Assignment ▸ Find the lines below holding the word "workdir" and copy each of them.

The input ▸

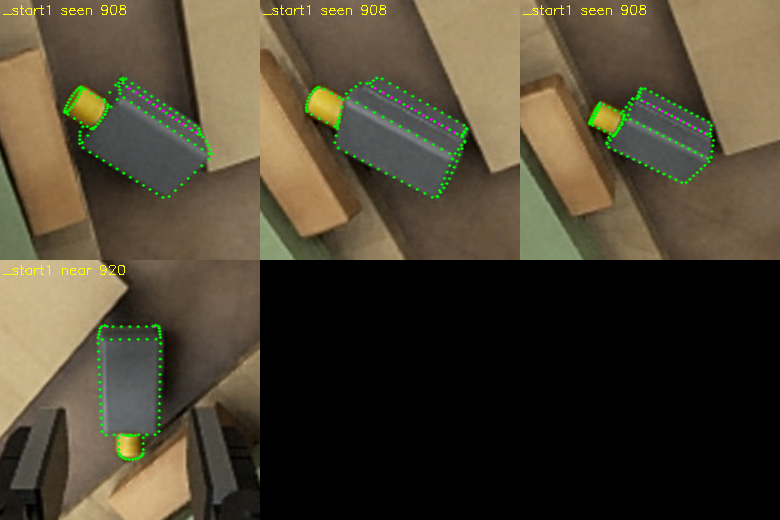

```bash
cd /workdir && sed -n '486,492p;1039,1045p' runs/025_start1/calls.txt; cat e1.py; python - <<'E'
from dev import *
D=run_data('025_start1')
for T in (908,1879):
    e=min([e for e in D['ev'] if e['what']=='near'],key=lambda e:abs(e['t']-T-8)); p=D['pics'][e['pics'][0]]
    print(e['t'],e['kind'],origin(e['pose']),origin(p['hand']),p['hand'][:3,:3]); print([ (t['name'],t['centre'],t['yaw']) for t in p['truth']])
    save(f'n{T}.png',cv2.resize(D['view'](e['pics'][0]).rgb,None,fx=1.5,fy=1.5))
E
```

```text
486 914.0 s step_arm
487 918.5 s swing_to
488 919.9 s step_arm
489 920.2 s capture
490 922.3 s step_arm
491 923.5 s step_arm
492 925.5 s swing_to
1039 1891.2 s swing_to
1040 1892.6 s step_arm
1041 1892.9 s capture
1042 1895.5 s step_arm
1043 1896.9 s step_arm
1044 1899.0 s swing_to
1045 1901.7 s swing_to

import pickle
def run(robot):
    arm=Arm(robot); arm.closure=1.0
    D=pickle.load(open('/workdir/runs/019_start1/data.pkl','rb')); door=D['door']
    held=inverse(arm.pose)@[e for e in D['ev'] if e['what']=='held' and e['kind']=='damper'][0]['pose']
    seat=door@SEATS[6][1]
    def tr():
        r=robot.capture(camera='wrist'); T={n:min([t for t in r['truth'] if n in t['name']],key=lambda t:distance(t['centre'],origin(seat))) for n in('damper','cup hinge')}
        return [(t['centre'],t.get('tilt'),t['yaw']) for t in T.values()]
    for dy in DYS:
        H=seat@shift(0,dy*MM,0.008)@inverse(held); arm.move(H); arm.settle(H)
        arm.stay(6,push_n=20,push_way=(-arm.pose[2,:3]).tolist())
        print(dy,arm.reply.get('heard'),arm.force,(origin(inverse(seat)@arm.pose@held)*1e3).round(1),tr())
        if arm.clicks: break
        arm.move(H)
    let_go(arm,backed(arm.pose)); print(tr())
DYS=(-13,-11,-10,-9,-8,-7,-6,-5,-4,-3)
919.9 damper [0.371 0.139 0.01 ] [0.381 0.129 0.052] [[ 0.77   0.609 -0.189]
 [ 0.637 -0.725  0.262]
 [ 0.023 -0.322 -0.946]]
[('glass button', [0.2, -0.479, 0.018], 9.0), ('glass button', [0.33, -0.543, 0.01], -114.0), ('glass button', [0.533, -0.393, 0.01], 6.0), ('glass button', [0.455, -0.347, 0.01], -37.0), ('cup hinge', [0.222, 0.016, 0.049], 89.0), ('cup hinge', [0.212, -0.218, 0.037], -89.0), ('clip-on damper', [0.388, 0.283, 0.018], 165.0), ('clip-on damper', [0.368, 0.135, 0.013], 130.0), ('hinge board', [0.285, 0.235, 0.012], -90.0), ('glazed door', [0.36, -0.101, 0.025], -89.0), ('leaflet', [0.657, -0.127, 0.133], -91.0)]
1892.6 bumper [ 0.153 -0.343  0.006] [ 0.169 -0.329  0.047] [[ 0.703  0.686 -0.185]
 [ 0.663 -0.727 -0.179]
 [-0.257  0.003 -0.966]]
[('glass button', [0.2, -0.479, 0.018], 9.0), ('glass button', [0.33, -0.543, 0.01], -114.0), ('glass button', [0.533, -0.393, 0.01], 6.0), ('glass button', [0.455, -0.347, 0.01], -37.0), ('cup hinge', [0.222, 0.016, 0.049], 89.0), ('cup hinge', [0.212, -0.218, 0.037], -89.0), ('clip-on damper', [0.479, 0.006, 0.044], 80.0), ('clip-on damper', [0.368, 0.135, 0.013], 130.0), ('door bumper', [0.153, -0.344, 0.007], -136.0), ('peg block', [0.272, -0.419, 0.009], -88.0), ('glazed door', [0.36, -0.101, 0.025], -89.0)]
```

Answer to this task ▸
cd /workdir && sed -n '486,492p;1039,1045p' runs/025_start1/calls.txt; cat e1.py; python - <<'E'
    D=pickle.load(open('/workdir/runs/019_start1/data.pkl','rb')); door=D['door']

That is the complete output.